My mom has a SATA drive, an PATA drive and a Memory Card bus slot. I installed XP on her SATA drive without the PATA drive plugged in. It assigned the MEMORY CARD READER C through F. Her SATA became G! Get a load of that! Then I installed the PATA drive so I could copy some old stuff over and it became C and the SATA because G. WTF! 🙁

I haven't tried relettering them from Disk Managemen. I know you can't do it the old way (through Device Manager.) I'll guess I'll screw with it again when I get the chance. 😛
 
XP is an NT OS and all NT OSes have always acted this way. XP assigns in the order of the drive addresses. Fire up Partition Magic or Norton Ghost and you'll see that the IDE drive will be drive #1 and the DATA #2.

There is nothing wrong with having your boot drive be the D drive by the way. Everything will work just fine.

 
Originally posted by: FlyingPenguin
XP is an NT OS and all NT OSes have always acted this way. XP assigns in the order of the drive addresses. Fire up Partition Magic or Norton Ghost and you'll see that the IDE drive will be drive #1 and the DATA #2.

There is nothing wrong with having your boot drive be the D drive by the way. Everything will work just fine.

I realize that XP is NT based, but I've never had 2000 do this to me. 🙁 If a drive starts out as C: it stays C. And of course, if it starts out as D, it stay as D regardless of what is added or subtracted after the fact. I think the thng that makes XP different is it will dynamically change the drive letters on a moment's notice. THAT'S what's annoying.
 
It sounds like I followed the same install process you did -- Install XP with only the SATA and optical IDE drives connected, then add the PATA HDD later on. But it's never tried to change my drive letters on me...my SATA stays C: and my PATA stays D:. I wonder if it's due to my SATA drive having a PATA to SATA bridge chip.
 
I bet its jumpers. I have done exactly what the OP did and i never experienced this problem. Check yo jumpers, i bet your PATA drive is set to master.
 
Originally posted by: homercles337
I bet its jumpers. I have done exactly what the OP did and i never experienced this problem. Check yo jumpers, i bet your PATA drive is set to master.

that is correct, it is set to master. i thought it was irrelevant because sata drives have no master/slave configs and the bios is supposed to set the priority no?

should i set it to slave or cable select? i will try slave soon..
 
Originally posted by: jinduy
Originally posted by: homercles337
I bet its jumpers.

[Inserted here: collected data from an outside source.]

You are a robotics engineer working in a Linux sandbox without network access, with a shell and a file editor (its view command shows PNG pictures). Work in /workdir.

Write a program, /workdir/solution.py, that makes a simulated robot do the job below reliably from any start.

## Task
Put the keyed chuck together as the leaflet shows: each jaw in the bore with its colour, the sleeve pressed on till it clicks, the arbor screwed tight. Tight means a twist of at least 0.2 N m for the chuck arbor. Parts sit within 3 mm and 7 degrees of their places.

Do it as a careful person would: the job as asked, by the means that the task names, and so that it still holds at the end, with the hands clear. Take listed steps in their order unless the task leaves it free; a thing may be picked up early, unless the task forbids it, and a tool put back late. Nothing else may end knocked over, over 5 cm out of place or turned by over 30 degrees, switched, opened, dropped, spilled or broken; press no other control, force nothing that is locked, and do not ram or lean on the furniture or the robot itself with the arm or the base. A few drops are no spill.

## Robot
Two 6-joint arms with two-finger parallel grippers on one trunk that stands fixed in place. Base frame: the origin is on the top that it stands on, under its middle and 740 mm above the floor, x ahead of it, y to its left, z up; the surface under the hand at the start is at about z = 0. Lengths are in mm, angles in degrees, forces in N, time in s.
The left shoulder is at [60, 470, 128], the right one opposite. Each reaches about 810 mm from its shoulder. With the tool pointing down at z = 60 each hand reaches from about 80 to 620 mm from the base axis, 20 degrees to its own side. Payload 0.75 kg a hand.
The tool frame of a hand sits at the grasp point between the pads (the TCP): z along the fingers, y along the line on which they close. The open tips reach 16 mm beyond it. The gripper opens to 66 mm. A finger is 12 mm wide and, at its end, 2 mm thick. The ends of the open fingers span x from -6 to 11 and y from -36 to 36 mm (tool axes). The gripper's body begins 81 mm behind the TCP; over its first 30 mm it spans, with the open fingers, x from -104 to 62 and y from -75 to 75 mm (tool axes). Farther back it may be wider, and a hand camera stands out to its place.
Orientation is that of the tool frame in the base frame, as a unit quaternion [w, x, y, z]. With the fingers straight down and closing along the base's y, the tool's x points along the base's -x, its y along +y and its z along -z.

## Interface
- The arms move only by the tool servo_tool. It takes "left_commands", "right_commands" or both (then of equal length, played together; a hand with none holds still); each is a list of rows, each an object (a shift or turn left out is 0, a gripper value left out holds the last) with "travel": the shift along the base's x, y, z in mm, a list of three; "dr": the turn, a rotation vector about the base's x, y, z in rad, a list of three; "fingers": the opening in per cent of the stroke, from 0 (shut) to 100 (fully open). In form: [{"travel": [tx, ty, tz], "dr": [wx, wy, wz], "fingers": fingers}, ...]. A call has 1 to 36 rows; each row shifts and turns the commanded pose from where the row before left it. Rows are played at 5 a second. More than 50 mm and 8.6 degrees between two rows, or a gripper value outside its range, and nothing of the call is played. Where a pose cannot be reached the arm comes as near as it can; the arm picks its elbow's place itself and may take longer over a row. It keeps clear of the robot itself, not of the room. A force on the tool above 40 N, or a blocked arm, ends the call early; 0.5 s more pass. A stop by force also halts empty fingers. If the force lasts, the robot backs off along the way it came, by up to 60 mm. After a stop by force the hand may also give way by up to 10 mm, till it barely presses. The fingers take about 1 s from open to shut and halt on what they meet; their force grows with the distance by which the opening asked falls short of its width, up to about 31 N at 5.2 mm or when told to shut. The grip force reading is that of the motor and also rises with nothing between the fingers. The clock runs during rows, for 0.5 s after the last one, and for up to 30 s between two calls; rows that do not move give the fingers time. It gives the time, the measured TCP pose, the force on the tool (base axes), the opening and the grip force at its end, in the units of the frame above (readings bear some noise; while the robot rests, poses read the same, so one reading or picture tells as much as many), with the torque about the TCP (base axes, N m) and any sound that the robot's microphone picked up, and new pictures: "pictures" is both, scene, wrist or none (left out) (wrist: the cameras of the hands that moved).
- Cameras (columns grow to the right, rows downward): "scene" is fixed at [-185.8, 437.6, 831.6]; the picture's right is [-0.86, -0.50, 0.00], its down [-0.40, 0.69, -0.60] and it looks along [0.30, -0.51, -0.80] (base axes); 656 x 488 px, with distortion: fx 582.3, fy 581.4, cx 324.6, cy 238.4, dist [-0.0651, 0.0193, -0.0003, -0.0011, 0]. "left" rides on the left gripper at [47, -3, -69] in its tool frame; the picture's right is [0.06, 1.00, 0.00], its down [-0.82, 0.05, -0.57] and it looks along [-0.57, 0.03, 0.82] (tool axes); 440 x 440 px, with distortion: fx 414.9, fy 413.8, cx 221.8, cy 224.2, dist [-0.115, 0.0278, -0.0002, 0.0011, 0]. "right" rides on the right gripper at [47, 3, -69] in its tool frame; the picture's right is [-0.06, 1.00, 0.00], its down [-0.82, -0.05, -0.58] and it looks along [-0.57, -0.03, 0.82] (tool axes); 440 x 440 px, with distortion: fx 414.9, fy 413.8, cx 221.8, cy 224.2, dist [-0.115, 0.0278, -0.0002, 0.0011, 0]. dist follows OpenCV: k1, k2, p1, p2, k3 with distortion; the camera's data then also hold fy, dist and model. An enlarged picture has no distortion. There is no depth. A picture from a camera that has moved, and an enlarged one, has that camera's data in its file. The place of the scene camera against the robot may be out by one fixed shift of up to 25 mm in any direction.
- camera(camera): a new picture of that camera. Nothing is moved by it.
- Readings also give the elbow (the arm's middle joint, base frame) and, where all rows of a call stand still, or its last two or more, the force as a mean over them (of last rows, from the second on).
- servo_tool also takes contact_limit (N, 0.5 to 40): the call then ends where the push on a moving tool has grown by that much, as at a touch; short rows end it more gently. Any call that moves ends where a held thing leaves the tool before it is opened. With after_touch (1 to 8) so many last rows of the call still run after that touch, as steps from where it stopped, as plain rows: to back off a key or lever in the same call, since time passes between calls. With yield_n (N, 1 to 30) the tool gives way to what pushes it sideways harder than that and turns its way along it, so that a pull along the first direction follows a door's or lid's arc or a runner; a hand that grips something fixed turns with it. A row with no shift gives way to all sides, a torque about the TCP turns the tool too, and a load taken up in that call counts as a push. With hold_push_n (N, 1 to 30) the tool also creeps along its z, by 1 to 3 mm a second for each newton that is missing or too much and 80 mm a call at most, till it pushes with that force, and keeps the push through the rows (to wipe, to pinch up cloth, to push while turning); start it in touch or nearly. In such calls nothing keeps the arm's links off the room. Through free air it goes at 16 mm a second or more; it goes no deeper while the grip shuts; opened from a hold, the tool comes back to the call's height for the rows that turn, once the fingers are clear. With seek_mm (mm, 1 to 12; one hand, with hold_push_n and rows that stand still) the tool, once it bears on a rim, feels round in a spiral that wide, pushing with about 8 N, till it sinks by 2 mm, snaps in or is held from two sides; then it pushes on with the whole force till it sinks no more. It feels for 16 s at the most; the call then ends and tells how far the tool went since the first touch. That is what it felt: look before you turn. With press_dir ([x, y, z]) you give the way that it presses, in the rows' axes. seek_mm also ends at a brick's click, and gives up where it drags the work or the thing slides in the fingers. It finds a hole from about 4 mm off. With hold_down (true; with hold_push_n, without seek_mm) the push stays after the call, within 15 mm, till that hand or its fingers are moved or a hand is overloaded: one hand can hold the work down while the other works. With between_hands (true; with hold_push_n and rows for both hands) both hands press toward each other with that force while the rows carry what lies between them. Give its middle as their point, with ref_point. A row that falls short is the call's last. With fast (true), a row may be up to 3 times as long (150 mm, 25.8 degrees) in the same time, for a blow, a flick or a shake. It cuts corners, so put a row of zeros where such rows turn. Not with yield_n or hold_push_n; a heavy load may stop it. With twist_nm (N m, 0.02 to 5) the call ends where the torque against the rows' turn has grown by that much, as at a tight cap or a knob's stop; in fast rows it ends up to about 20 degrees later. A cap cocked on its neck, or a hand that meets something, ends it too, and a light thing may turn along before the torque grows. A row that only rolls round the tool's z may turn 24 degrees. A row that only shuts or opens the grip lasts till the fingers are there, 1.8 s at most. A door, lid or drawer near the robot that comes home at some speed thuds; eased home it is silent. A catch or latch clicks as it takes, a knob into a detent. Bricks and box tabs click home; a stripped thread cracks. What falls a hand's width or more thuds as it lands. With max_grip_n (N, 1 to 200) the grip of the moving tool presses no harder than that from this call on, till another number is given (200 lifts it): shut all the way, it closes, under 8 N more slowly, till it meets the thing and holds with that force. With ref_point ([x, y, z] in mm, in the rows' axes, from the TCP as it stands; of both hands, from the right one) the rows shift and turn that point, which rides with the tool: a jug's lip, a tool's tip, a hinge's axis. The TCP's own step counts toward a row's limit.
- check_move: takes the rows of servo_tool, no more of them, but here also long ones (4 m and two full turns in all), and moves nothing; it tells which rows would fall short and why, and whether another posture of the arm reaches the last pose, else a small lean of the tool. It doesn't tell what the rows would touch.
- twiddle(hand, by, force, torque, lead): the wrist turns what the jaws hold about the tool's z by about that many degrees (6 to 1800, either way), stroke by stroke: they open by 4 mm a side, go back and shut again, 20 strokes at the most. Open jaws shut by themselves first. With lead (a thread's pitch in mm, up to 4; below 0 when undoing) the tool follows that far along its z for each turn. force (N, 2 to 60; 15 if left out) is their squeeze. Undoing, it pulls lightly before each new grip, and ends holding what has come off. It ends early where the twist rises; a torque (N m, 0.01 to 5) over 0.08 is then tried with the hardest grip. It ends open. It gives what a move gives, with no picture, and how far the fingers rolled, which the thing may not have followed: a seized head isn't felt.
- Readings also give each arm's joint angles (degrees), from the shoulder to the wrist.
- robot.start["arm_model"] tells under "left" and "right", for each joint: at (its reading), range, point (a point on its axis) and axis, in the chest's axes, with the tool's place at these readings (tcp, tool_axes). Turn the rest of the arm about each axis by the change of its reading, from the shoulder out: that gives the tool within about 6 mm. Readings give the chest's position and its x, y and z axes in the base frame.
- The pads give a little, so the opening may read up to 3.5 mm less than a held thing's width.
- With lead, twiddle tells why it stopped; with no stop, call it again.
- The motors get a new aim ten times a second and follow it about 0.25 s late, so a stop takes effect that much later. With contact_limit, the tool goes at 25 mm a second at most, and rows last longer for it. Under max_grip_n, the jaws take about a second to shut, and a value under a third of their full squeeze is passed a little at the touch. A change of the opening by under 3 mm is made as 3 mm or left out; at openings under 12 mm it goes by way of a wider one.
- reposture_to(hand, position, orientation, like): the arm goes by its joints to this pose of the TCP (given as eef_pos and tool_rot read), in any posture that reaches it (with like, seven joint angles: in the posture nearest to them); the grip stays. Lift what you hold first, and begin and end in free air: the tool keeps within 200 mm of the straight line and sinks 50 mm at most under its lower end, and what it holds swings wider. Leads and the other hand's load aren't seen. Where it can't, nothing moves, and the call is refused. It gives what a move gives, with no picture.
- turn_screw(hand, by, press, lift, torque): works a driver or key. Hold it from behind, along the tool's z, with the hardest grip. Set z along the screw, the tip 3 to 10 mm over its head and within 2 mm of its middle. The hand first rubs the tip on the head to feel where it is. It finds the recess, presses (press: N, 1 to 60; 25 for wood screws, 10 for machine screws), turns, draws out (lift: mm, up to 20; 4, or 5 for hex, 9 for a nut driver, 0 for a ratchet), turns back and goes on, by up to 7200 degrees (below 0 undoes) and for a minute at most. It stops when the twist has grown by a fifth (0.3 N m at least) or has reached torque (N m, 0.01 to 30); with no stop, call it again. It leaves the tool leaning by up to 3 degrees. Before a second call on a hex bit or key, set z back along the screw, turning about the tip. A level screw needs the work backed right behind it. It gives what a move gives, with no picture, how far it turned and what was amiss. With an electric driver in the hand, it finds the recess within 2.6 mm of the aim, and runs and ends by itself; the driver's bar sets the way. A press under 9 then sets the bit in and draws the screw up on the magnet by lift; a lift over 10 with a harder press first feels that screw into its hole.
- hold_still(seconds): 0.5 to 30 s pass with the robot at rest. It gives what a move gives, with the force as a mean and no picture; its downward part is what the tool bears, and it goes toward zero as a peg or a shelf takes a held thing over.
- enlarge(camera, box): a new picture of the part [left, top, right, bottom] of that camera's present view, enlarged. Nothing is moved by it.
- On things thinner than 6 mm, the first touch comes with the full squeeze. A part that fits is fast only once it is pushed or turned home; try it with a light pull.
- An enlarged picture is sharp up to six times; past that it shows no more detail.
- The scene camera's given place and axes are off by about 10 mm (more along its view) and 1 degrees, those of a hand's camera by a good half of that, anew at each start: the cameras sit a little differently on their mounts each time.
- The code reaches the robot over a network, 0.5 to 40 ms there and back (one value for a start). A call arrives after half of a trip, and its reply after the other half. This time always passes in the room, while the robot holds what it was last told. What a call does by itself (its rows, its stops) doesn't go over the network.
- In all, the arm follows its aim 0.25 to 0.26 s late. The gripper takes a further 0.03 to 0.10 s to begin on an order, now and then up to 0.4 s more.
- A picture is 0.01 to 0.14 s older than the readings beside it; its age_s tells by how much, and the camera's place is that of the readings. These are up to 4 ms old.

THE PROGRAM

I have done exactly what the OP did and i never experienced this problem. Check yo jumpers, i bet your PATA drive is set to master.

that is correct, it is set to master. i thought it was irrelevant because sata drives have no master/slave configs and the bios is supposed to set the priority no?

should i set it to slave or cable select? i will try slave soon..

Don't try slave for the hard drive unless you're setting and connecting something else as master.

Over the years, I've grown tired of this issue, so I make it a point to rename my hard drives with meaningful designations.

Right now, I have:

c: Data
d: Data for Roomies
e: XP 64
j: XP 32
v: Beyond TV

The letters make no sense (except v for my video) but the lables do. So I just look at the labels. The thing that pisses me off is that I can't rename the optical drives. Anyone found a tool for that?